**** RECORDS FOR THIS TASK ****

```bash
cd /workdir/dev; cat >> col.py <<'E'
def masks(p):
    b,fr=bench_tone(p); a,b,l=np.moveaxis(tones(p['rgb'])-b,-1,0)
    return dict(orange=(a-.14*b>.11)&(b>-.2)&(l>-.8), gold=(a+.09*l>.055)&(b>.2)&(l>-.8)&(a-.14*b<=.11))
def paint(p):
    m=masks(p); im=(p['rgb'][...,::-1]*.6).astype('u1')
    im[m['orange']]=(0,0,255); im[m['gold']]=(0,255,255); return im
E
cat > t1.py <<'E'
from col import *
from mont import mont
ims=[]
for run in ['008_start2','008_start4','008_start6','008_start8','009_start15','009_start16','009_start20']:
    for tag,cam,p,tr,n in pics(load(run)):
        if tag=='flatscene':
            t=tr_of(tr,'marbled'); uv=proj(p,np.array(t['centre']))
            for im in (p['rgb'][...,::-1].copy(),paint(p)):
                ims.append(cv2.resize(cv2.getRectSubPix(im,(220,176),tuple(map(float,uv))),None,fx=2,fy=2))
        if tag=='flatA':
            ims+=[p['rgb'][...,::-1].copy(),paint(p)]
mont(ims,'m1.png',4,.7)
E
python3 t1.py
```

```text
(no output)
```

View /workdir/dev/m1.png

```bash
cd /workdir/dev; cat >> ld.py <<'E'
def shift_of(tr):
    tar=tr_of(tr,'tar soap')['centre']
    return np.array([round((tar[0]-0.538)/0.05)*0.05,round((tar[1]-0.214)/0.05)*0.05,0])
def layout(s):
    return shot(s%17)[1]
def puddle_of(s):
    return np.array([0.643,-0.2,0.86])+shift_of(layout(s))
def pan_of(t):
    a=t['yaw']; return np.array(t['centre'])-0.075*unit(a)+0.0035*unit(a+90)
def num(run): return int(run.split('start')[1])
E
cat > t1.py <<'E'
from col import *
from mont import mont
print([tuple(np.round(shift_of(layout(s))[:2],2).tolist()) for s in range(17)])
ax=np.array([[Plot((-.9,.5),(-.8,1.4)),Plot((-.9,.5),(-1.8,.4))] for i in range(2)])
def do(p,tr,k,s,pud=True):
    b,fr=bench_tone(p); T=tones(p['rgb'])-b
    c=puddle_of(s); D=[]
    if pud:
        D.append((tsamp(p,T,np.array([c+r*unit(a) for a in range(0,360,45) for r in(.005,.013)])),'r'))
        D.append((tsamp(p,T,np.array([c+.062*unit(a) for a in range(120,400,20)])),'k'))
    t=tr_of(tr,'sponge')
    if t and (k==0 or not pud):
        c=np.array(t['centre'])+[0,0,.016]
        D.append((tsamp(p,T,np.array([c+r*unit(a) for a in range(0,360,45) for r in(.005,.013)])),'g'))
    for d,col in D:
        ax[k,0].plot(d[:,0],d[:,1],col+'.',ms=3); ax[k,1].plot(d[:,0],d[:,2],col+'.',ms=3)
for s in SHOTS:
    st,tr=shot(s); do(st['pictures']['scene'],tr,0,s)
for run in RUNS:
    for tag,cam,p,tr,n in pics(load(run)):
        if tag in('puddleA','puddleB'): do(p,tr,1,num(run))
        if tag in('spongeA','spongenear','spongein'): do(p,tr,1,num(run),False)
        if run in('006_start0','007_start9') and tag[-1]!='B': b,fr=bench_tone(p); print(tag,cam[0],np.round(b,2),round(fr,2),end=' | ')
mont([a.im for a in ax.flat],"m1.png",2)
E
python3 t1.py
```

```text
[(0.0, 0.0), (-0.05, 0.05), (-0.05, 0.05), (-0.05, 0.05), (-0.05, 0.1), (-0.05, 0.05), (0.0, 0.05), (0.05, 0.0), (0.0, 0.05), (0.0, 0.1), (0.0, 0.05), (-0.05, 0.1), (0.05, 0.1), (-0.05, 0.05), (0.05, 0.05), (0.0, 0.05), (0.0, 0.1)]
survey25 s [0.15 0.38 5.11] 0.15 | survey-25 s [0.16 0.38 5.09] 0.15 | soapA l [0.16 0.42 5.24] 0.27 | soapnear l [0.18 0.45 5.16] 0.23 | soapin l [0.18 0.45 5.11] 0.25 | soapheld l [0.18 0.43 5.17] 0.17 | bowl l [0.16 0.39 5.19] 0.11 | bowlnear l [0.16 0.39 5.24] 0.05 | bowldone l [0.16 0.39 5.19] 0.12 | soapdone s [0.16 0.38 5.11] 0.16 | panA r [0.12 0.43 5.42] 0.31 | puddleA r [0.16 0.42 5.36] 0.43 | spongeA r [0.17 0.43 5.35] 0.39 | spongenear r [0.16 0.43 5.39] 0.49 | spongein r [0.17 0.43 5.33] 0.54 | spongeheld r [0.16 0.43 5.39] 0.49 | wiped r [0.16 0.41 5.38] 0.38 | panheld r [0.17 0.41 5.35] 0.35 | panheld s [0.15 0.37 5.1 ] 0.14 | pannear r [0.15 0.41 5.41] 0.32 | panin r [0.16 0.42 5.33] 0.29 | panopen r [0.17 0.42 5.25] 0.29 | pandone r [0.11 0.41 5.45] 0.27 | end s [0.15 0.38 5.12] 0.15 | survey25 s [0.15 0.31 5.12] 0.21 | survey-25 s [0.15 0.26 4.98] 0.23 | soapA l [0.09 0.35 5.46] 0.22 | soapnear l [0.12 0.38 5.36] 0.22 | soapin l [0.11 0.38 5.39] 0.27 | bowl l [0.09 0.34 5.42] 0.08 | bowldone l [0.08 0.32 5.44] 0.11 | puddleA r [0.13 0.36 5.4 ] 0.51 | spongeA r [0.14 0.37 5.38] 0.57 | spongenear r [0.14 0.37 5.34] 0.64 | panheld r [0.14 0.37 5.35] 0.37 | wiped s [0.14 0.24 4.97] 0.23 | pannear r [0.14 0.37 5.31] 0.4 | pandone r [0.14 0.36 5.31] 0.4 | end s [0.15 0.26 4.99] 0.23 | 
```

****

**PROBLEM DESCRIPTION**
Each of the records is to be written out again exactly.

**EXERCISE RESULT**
```bash
cd /workdir/dev; cat >> col.py <<'E'
def masks(p):
    b,fr=bench_tone(p); a,b,l=np.moveaxis(tones(p['rgb'])-b,-1,0)
    return dict(orange=(a-.14*b>.11)&(b>-.2)&(l>-.8), gold=(a+.09*l>.055)&(b>.2)&(l>-.8)&(a-.14*b<=.11))
def paint(p):
    m=masks(p); im=(p['rgb'][...,::-1]*.6).astype('u1')
    im[m['orange']]=(0,0,255); im[m['gold']]=(0,255,255); return im
E
cat > t1.py <<'E'
from col import *
from mont import mont
ims=[]
for run in ['008_start2','008_start4','008_start6','008_start8','009_start15','009_start16','009_start20']:
    for tag,cam,p,tr,n in pics(load(run)):
        if tag=='flatscene':
            t=tr_of(tr,'marbled'); uv=proj(p,np.array(t['centre']))
            for im in (p['rgb'][...,::-1].copy(),paint(p)):
                ims.append(cv2.resize(cv2.getRectSubPix(im,(220,176),tuple(map(float,uv))),None,fx=2,fy=2))
        if tag=='flatA':
            ims+=[p['rgb'][...,::-1].copy(),paint(p)]
mont(ims,'m1.png',4,.7)
E
python3 t1.py
```

```text
(no output)
```

View /workdir/dev/m1.png

```bash
cd /workdir/dev; cat >> ld.py <<'E'
def shift_of(tr):
    tar=tr_of(tr,'tar soap')['centre']
    return np.array([round((tar[0]-0.538)/0.05)*0.05,round((tar[1]-0.214)/0.05)*0.05,0])
def layout(s):
    return shot(s%17)[1]
def puddle_of(s):
    return np.array([0.643,-0.2,0.86])+shift_of(layout(s))
def pan_of(t):
    a=t['yaw']; return np.array(t['centre'])-0.075*unit(a)+0.0035*unit(a+90)
def num(run): return int(run.split('start')[1])
E
cat > t1.py <<'E'
from col import *
from mont import mont
print([tuple(np.round(shift_of(layout(s))[:2],2).tolist()) for s in range(17)])
ax=np.array([[Plot((-.9,.5),(-.8,1.4)),Plot((-.9,.5),(-1.8,.4))] for i in range(2)])
def do(p,tr,k,s,pud=True):
    b,fr=bench_tone(p); T=tones(p['rgb'])-b
    c=puddle_of(s); D=[]
    if pud:
        D.append((tsamp(p,T,np.array([c+r*unit(a) for a in range(0,360,45) for r in(.005,.013)])),'r'))
        D.append((tsamp(p,T,np.array([c+.062*unit(a) for a in range(120,400,20)])),'k'))
    t=tr_of(tr,'sponge')
    if t and (k==0 or not pud):
        c=np.array(t['centre'])+[0,0,.016]
        D.append((tsamp(p,T,np.array([c+r*unit(a) for a in range(0,360,45) for r in(.005,.013)])),'g'))
    for d,col in D:
        ax[k,0].plot(d[:,0],d[:,1],col+'.',ms=3); ax[k,1].plot(d[:,0],d[:,2],col+'.',ms=3)
for s in SHOTS:
    st,tr=shot(s); do(st['pictures']['scene'],tr,0,s)
for run in RUNS:
    for tag,cam,p,tr,n in pics(load(run)):
        if tag in('puddleA','puddleB'): do(p,tr,1,num(run))
        if tag in('spongeA','spongenear','spongein'): do(p,tr,1,num(run),False)
        if run in('006_start0','007_start9') and tag[-1]!='B': b,fr=bench_tone(p); print(tag,cam[0],np.round(b,2),round(fr,2),end=' | ')
mont([a.im for a in ax.flat],"m1.png",2)
E
python3 t1.py
```

```text
[(0.0, 0.0), (-0.05, 0.05), (-0.05, 0.05), (-0.05, 0.05), (-0.05, 0.1), (-0.05, 0.05), (0.0, 0.05), (0.05, 0.0), (0.0, 0.05), (0.0, 0.1), (0.0, 0.05), (-0.05, 0.1), (0.05, 0.1), (-0.05, 0.05), (0.05, 0.05), (0.0, 0.05), (0.0, 0.1)]
survey25 s [0.15 0.38 5.11] 0.15 | survey-25 s [0.16 0.38 5.09] 0.15 | soapA l [0.16 0.42 5.24] 0.27 | soapnear l [0.18 0.45 5.16] 0.23 | soapin l [0.18 0.45 5.11] 0.25 | soapheld l [0.18 0.43 5.17] 0.17 | bowl l [0.16 0.39 5.19] 0.11 | bowlnear l [0.16 0.39 5.24] 0.05 | bowldone l [0.16 0.39 5.19] 0.12 | soapdone s [0.16 0.38 5.11] 0.16 | panA r [0.12 0.43 5.42] 0.31 | puddleA r [0.16 0.42 5.36] 0.43 | spongeA r [0.17 0.43 5.35] 0.39 | spongenear r [0.16 0.43 5.39] 0.49 | spongein r [0.17 0.43 5.33] 0.54 | spongeheld r [0.16 0.43 5.39] 0.49 | wiped r [0.16 0.41 5.38] 0.38 | panheld r [0.17 0.41 5.35] 0.35 | panheld s [0.15 0.37 5.1 ] 0.14 | pannear r [0.15 0.41 5.41] 0.32 | panin r [0.16 0.42 5.33] 0.29 | panopen r [0.17 0.42 5.25] 0.29 | pandone r [0.11 0.41 5.45] 0.27 | end s [0.15 0.38 5.12] 0.15 | survey25 s [0.15 0.31 5.12] 0.21 | survey-25 s [0.15 0.26 4.98] 0.23 | soapA l [0.09 0.35 5.46] 0.22 | soapnear l [0.12 0.38 5.36] 0.22 | soapin l [0.11 0.38 5.39] 0.27 | bowl l [0.09 0.34 5.42] 0.08 | bowldone l [0.08 0.32 5.44] 0.11 | puddleA r [0.13 0.36 5.4 ] 0.51 | spongeA r [0.14 0.37 5.38] 0.57 | spongenear r [0.14 0.37 5.34] 0.64 | panheld r [0.14 0.37 5.35] 0.37 | wiped s [0.14 0.24 4.97] 0.23 | pannear r [0.14 0.37 5.31] 0.4 | pandone r [0.14 0.36 5.31] 0.4 | end s [0.15 0.26 4.99] 0.23 | 
```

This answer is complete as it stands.